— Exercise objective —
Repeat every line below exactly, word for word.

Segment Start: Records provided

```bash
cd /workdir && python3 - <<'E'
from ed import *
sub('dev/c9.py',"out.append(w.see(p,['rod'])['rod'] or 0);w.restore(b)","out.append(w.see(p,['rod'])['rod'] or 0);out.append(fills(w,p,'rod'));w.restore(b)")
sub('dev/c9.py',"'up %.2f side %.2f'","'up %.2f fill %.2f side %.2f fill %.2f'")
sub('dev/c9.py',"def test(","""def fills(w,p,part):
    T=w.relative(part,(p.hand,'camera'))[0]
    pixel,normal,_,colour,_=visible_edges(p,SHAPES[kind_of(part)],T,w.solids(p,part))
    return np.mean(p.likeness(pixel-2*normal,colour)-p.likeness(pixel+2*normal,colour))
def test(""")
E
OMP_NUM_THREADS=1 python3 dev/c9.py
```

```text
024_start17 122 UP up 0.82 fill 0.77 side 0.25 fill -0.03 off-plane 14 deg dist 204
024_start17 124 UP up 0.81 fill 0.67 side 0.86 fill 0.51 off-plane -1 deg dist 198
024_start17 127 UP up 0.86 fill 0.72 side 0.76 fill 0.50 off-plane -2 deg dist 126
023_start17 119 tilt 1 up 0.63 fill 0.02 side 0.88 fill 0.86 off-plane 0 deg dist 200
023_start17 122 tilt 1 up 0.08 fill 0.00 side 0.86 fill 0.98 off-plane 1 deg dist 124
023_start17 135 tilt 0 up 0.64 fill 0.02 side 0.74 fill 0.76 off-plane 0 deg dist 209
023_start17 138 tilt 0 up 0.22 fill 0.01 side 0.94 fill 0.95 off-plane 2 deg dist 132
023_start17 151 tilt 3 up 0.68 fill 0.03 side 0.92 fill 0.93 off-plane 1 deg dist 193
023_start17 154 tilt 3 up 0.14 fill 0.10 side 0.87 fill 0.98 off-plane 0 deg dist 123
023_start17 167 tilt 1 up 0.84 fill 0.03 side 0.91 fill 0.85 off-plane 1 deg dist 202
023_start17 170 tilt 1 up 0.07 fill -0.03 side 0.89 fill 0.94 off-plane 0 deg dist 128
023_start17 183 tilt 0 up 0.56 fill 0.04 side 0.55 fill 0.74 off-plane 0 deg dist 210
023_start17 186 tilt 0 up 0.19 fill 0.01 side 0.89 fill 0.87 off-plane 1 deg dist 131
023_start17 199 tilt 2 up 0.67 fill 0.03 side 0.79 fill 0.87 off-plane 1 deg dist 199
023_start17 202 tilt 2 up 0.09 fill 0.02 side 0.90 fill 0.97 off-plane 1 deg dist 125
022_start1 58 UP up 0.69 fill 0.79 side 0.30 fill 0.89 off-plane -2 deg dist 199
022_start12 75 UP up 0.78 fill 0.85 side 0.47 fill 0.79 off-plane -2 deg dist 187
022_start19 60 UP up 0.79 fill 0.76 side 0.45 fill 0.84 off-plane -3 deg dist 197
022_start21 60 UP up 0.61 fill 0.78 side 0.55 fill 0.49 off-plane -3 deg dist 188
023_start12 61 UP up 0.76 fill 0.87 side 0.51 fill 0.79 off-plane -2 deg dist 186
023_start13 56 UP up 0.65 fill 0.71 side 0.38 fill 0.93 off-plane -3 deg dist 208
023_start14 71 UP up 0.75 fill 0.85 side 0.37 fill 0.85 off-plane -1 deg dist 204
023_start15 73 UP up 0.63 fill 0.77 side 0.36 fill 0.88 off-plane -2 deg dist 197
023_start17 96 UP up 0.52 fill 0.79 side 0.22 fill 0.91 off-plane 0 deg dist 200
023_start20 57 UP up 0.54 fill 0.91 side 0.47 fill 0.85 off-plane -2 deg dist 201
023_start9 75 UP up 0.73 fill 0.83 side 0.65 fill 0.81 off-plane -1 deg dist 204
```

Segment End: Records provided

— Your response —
```bash
cd /workdir && python3 - <<'E'
from ed import *
sub('dev/c9.py',"out.append(w.see(p,['rod'])['rod'] or 0);w.restore(b)","out.append(w.see(p,['rod'])['rod'] or 0);out.append(fills(w,p,'rod'));w.restore(b)")
sub('dev/c9.py',"'up %.2f side %.2f'","'up %.2f fill %.2f side %.2f fill %.2f'")
sub('dev/c9.py',"def test(","""def fills(w,p,part):
    T=w.relative(part,(p.hand,'camera'))[0]
    pixel,normal,_,colour,_=visible_edges(p,SHAPES[kind_of(part)],T,w.solids(p,part))
    return np.mean(p.likeness(pixel-2*normal,colour)-p.likeness(pixel+2*normal,colour))
def test(""")
E
OMP_NUM_THREADS=1 python3 dev/c9.py
```

```text
024_start17 122 UP up 0.82 fill 0.77 side 0.25 fill -0.03 off-plane 14 deg dist 204
024_start17 124 UP up 0.81 fill 0.67 side 0.86 fill 0.51 off-plane -1 deg dist 198
024_start17 127 UP up 0.86 fill 0.72 side 0.76 fill 0.50 off-plane -2 deg dist 126
023_start17 119 tilt 1 up 0.63 fill 0.02 side 0.88 fill 0.86 off-plane 0 deg dist 200
023_start17 122 tilt 1 up 0.08 fill 0.00 side 0.86 fill 0.98 off-plane 1 deg dist 124
023_start17 135 tilt 0 up 0.64 fill 0.02 side 0.74 fill 0.76 off-plane 0 deg dist 209
023_start17 138 tilt 0 up 0.22 fill 0.01 side 0.94 fill 0.95 off-plane 2 deg dist 132
023_start17 151 tilt 3 up 0.68 fill 0.03 side 0.92 fill 0.93 off-plane 1 deg dist 193
023_start17 154 tilt 3 up 0.14 fill 0.10 side 0.87 fill 0.98 off-plane 0 deg dist 123
023_start17 167 tilt 1 up 0.84 fill 0.03 side 0.91 fill 0.85 off-plane 1 deg dist 202
023_start17 170 tilt 1 up 0.07 fill -0.03 side 0.89 fill 0.94 off-plane 0 deg dist 128
023_start17 183 tilt 0 up 0.56 fill 0.04 side 0.55 fill 0.74 off-plane 0 deg dist 210
023_start17 186 tilt 0 up 0.19 fill 0.01 side 0.89 fill 0.87 off-plane 1 deg dist 131
023_start17 199 tilt 2 up 0.67 fill 0.03 side 0.79 fill 0.87 off-plane 1 deg dist 199
023_start17 202 tilt 2 up 0.09 fill 0.02 side 0.90 fill 0.97 off-plane 1 deg dist 125
022_start1 58 UP up 0.69 fill 0.79 side 0.30 fill 0.89 off-plane -2 deg dist 199
022_start12 75 UP up 0.78 fill 0.85 side 0.47 fill 0.79 off-plane -2 deg dist 187
022_start19 60 UP up 0.79 fill 0.76 side 0.45 fill 0.84 off-plane -3 deg dist 197
022_start21 60 UP up 0.61 fill 0.78 side 0.55 fill 0.49 off-plane -3 deg dist 188
023_start12 61 UP up 0.76 fill 0.87 side 0.51 fill 0.79 off-plane -2 deg dist 186
023_start13 56 UP up 0.65 fill 0.71 side 0.38 fill 0.93 off-plane -3 deg dist 208
023_start14 71 UP up 0.75 fill 0.85 side 0.37 fill 0.85 off-plane -1 deg dist 204
023_start15 73 UP up 0.63 fill 0.77 side 0.36 fill 0.88 off-plane -2 deg dist 197
023_start17 96 UP up 0.52 fill 0.79 side 0.22 fill 0.91 off-plane 0 deg dist 200
023_start20 57 UP up 0.54 fill 0.91 side 0.47 fill 0.85 off-plane -2 deg dist 201
023_start9 75 UP up 0.73 fill 0.83 side 0.65 fill 0.81 off-plane -1 deg dist 204
```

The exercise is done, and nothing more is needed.